By sending more power to the outside rear wheel in turns, a torque-vectoring differential can generate more turning force (yaw), and essentially uses the rear wheels to help steer the vehicle. Pretty cool, right?

Most TVDs use two multi-plate clutches in the rear differential. Some are hydraulic while others are electromagnetic. Some have planetary gearsets (to accelerate the outside wheel) while others do not. But one thing that virtually all TVDs can do is send a majority of the vehicle’s torque to one wheel, which makes a noticeable difference when cornering. Examples of this are in BMW’s X5 and X6 M series SUVs. Oddly, this diff can’t be found in any other BMW vehicle. I can imagine the 3 series lead engineer asking, “Can I has a torque-vectoring differential, bitte?” and the BMW bigwigs replying “Nein!”

Other systems go one step further. Acura’s SH-AWD was the first AWD system to not only send power proactively front to rear and side to side at the rear wheels, but it could also accelerate the outside rear wheel even faster to generate more turning force (5.6% on the 2005 RL, 1.7% on 2007 and up MDX, RDX, TL SH-AWD and 2.7% on the TLX). Audi’s sport differential (available on all S and RS models) can accelerate the outside rear wheel up to 10% faster.

So how effective are TVDs? Well, it’s so effective that I lost all sanity and ended up buying a 2009 Acura TL SH-AWD (yes, the beaky one in which 97.8% of people in focus groups ran screaming out of the room because they thought it was a Transformer that was trying to eat them). But here’s why: I worked on the launch of that car, and had the chance to drive it against all of its competitors on a track (BMW 335i, Infiniti G35, Lexus IS350, etc.). And you know what? There wasn’t a car that could touch it on the track.

In fact, Edmunds tested a TL SH-AWD against a BMW 335i (rear-wheel drive) and 335xi (all-wheel drive), in addition to a couple other competitors. Guess what? The TL SH-AWD was 2 seconds faster on the track than the next closest car (in case you weren’t aware, that’s a huge difference).

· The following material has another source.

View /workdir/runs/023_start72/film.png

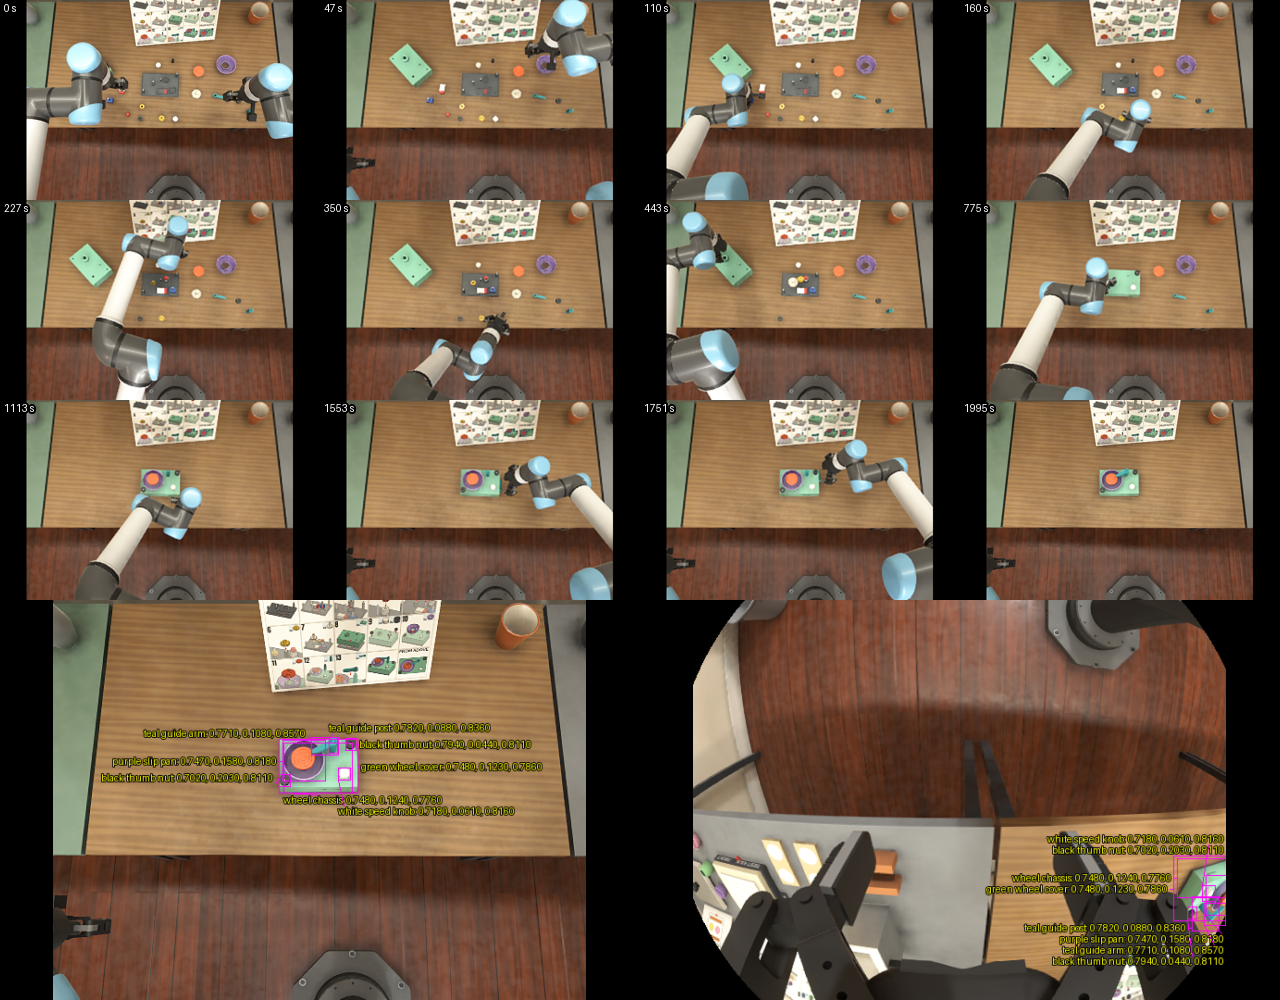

http://www.edmunds.com/acura/tl/2010/road-test-3/

When Road and Track tested it (along with a later generation S4), they found that these two cars (which were the heaviest in the test) were also the fastest around the track. Was it any coincidence that both of these cars also had torque-vectoring differentials?

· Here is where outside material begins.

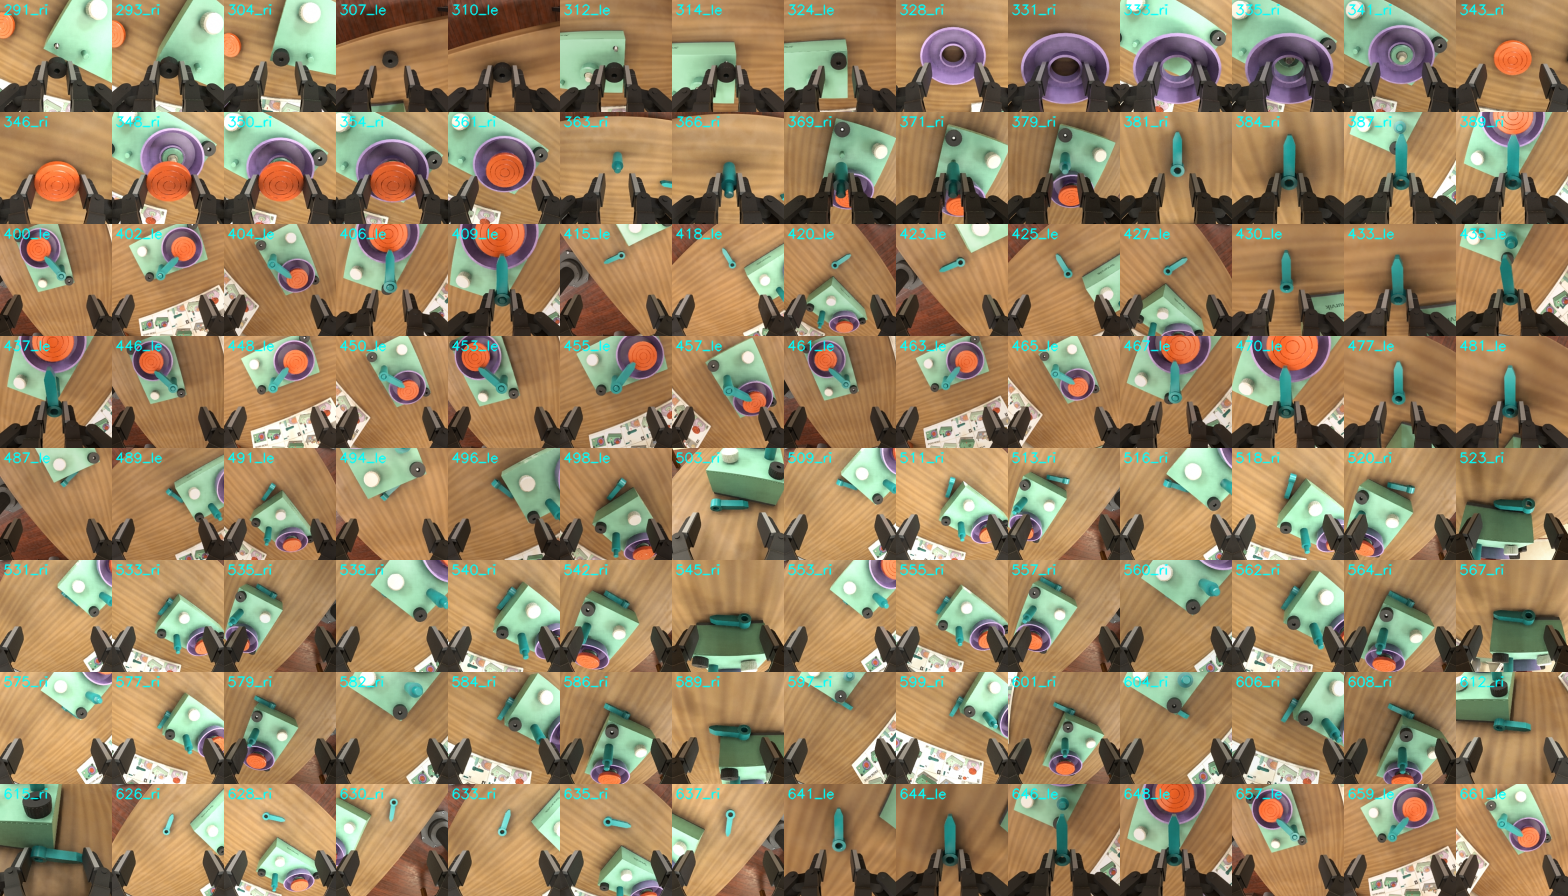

Still not convinced? How about the fact that the 2007 Acura MDX (a 4500 lb SUV) with SH-AWD had a lateral g rating of between 0.86 g – 0.88 g, depending on who was testing it. For reference, this was pretty much identical to the original NSX and was on par with the BMW M3 and M6 at the time. Mind you, the MDX did this on mud/snow all-season SUV tires, not summer tires like the BMWs had.

So what are the disadvantages of a torque-vectoring active differential? Well, some systems do not work off-throttle (and this is where that brake-based torque vectoring comes in handy). And, of course, the cost of adding on a torque vectoring differential is usually around $1000 or more depending on which manufacturer you go with. But you know that saying about getting what you pay for…

Example of companies that use torque-vectoring differentials:

Acura, Audi, BMW, Honda, Mitsubishi, Nissan, Subaru and several others

Example of companies that use torque-vectoring differentials with outside wheel acceleration:

Acura, Audi, and a few others

SUMMARY

So in the end, both brake-based systems and active differentials will improve your vehicle’s performance. But if you really want the one that’s going to kick your car’s performance into high gear, get the torque-vectoring differential, especially if you do autocross or track driving like I do.

As stated above, there are some manufacturers that offer both brake-vectoring and TVDs on the same vehicle. Of course, if you really want to go all out, get a system that also has outside wheel acceleration in addition to torque vectoring. You’ll thank me every time you take your car on the track — or that freeway onramp.